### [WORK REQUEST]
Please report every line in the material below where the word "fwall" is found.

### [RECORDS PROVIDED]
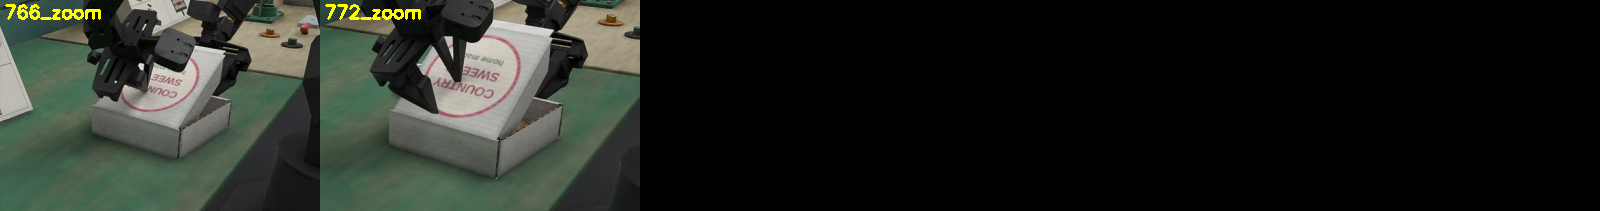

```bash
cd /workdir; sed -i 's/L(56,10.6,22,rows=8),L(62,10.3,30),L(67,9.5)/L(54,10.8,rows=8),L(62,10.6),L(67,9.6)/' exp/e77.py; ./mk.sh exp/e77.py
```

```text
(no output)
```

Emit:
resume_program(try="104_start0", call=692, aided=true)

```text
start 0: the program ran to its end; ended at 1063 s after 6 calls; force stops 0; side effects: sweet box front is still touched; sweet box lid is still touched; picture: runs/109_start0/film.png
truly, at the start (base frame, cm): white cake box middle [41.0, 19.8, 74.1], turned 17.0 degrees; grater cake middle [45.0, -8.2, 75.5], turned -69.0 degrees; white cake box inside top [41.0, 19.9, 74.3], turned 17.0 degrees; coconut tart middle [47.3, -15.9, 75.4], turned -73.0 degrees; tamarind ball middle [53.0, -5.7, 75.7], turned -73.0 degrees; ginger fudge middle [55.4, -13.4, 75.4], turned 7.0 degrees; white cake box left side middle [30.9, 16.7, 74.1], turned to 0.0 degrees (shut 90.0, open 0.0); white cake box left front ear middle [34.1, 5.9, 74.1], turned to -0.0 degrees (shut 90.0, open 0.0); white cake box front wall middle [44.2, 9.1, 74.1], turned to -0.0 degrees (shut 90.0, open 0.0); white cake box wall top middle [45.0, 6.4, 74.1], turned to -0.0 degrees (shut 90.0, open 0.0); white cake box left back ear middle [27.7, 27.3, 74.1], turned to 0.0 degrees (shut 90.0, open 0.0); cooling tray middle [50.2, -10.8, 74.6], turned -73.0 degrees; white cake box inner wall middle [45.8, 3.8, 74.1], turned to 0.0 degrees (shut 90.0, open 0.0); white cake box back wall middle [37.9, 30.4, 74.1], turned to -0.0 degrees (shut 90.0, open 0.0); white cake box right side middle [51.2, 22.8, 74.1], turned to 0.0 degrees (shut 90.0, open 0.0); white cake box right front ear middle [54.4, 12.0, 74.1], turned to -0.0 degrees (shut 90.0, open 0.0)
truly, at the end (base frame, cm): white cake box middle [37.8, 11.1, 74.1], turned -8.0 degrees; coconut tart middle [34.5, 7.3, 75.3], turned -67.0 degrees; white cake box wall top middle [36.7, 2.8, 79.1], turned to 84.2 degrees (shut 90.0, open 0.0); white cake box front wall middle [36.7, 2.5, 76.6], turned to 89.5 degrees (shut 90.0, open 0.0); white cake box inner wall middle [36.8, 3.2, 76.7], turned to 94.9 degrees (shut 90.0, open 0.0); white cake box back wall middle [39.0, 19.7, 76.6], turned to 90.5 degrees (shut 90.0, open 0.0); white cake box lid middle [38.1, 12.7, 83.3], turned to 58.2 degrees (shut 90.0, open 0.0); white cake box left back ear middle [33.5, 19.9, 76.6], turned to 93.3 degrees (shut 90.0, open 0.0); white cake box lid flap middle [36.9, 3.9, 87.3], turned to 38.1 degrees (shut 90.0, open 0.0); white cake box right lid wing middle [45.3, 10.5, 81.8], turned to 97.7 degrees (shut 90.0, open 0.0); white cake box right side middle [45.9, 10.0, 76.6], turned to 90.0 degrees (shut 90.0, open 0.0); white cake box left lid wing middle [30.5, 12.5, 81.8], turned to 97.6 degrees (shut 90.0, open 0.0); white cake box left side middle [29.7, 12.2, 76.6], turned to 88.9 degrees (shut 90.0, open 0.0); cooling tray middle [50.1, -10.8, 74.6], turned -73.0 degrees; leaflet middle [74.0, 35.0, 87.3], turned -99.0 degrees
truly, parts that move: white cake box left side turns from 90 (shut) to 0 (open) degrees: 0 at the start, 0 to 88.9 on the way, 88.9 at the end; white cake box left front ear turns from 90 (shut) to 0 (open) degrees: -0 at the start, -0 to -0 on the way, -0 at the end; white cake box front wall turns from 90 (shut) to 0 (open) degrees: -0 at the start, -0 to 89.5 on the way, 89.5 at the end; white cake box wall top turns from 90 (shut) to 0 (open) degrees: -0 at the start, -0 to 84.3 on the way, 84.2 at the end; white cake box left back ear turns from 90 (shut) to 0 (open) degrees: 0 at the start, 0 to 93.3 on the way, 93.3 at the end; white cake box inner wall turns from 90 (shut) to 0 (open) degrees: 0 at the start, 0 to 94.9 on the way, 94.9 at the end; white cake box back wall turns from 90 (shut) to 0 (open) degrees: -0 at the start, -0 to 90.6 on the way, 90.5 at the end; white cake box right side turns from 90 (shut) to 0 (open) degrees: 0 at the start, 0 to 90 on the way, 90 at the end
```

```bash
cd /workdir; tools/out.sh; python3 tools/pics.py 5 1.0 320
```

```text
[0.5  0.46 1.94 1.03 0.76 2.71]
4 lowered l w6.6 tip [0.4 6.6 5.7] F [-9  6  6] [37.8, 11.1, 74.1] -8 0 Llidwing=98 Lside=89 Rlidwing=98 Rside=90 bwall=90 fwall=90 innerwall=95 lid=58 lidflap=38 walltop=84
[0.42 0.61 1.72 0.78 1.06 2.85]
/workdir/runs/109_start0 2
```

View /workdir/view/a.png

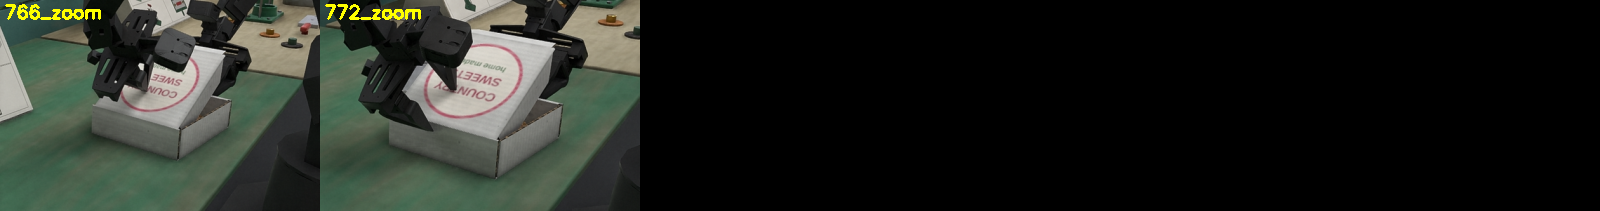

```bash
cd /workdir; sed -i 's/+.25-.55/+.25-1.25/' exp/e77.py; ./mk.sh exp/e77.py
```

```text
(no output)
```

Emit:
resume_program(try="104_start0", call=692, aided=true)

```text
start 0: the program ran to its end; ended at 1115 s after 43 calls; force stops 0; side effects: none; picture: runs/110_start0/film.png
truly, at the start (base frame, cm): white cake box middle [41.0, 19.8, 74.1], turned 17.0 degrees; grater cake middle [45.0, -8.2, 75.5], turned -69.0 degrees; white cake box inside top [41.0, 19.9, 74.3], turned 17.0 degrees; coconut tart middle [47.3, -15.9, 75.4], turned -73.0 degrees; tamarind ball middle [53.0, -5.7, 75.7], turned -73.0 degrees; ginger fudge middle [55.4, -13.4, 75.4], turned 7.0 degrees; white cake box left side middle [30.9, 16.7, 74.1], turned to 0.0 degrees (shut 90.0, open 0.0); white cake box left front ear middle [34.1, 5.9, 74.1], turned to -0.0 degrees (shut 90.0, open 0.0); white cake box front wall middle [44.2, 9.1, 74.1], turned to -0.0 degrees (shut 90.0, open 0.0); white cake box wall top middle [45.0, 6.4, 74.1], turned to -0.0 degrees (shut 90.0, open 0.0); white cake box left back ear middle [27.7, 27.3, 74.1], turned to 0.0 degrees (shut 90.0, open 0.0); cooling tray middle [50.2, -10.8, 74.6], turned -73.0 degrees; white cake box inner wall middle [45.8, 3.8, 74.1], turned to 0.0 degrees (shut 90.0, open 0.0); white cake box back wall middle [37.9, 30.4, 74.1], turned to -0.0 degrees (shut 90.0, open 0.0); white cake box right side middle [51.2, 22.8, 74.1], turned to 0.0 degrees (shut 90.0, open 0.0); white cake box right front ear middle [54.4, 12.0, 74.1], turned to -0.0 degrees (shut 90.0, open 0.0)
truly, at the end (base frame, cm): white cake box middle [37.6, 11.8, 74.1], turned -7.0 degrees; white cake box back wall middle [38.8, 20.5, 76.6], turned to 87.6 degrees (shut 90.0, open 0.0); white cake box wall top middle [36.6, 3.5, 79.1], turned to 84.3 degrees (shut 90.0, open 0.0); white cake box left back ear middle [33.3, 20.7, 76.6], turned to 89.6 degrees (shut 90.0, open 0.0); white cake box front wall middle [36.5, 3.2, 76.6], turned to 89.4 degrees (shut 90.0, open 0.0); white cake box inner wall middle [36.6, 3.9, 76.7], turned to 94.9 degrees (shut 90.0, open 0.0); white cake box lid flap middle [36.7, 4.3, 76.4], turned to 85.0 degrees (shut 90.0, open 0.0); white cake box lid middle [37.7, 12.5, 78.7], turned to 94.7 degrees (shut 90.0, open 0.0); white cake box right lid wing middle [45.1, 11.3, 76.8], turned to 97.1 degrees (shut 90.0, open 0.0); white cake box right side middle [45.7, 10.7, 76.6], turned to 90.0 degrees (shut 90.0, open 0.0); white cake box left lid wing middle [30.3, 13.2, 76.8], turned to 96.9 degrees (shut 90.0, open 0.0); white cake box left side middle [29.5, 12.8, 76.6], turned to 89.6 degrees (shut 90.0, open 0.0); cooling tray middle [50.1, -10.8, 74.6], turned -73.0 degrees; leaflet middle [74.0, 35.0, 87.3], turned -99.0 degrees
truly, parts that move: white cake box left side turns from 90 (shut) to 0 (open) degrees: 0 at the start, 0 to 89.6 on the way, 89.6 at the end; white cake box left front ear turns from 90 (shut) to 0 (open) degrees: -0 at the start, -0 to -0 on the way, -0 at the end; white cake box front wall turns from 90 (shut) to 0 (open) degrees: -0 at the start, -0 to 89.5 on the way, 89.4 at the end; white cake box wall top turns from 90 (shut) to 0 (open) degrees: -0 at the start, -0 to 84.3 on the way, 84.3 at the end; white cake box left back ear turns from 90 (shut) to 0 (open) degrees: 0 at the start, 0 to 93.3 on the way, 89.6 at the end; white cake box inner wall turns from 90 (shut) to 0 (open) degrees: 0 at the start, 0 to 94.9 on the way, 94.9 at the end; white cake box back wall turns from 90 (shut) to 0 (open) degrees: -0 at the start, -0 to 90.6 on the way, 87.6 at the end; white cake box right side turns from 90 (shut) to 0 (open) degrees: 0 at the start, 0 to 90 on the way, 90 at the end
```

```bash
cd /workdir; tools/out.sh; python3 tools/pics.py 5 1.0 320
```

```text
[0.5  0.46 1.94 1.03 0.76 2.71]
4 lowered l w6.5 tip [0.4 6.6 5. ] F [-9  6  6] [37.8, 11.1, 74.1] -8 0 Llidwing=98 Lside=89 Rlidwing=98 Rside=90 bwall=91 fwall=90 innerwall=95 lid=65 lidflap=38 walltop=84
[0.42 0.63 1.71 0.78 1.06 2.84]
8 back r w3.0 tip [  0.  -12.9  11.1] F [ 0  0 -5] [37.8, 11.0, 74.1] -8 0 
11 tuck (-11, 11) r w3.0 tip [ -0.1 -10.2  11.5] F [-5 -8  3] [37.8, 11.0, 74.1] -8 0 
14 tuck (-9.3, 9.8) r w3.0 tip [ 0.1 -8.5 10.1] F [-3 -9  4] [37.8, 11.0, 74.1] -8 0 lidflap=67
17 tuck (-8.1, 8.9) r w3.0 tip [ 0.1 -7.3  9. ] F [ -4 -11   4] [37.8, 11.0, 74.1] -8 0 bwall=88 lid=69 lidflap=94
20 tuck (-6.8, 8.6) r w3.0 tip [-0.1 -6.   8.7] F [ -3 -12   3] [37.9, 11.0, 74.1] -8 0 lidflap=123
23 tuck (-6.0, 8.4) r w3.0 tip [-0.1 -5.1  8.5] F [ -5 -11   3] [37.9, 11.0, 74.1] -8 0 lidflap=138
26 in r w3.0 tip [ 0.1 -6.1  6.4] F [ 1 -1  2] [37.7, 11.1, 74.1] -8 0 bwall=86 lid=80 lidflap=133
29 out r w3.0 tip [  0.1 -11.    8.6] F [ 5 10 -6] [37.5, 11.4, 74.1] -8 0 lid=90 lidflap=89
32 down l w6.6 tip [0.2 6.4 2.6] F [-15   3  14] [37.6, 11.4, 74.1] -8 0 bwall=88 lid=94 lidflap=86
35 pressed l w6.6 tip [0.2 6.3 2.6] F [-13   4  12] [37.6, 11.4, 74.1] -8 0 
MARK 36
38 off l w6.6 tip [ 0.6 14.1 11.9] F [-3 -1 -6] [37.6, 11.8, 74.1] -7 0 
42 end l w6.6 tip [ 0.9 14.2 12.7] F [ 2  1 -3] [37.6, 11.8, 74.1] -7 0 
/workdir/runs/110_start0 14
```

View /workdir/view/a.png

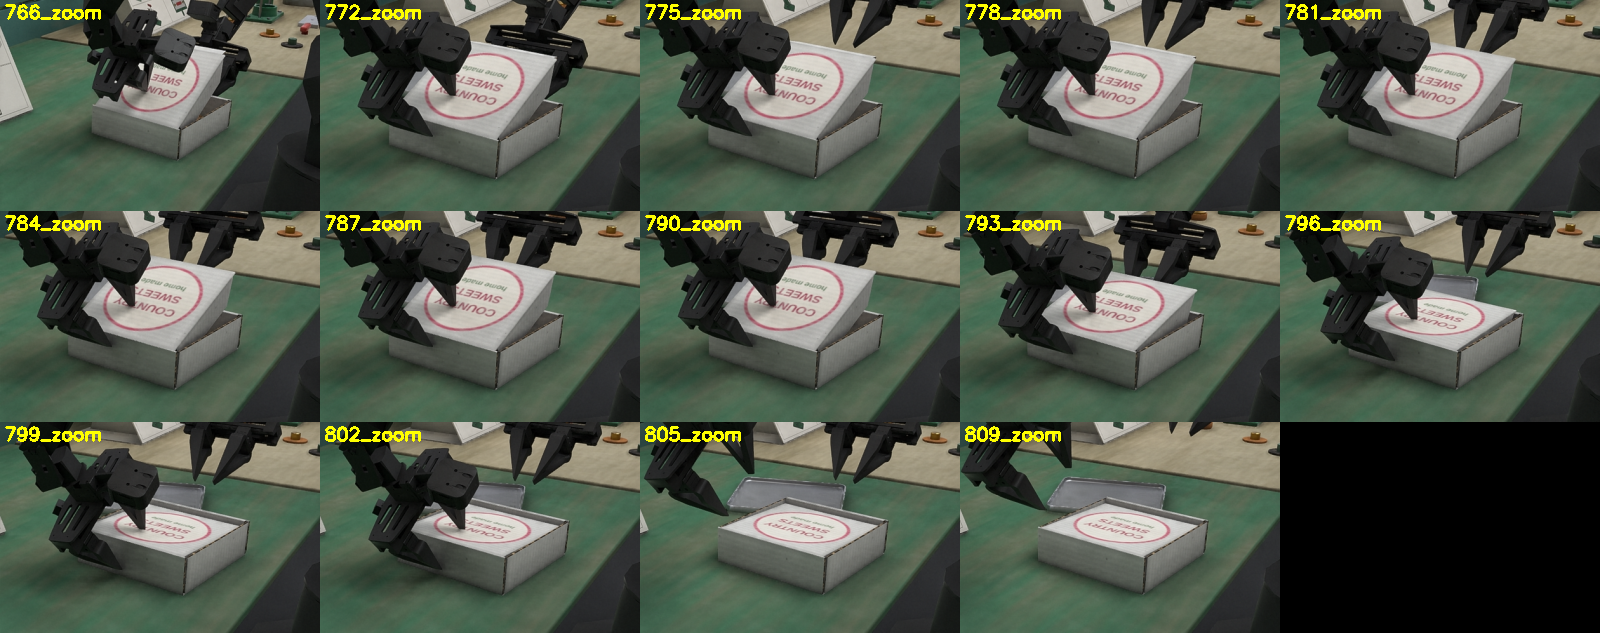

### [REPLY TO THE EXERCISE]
4 lowered l w6.6 tip [0.4 6.6 5.7] F [-9  6  6] [37.8, 11.1, 74.1] -8 0 Llidwing=98 Lside=89 Rlidwing=98 Rside=90 bwall=90 fwall=90 innerwall=95 lid=58 lidflap=38 walltop=84
4 lowered l w6.5 tip [0.4 6.6 5. ] F [-9  6  6] [37.8, 11.1, 74.1] -8 0 Llidwing=98 Lside=89 Rlidwing=98 Rside=90 bwall=91 fwall=90 innerwall=95 lid=65 lidflap=38 walltop=84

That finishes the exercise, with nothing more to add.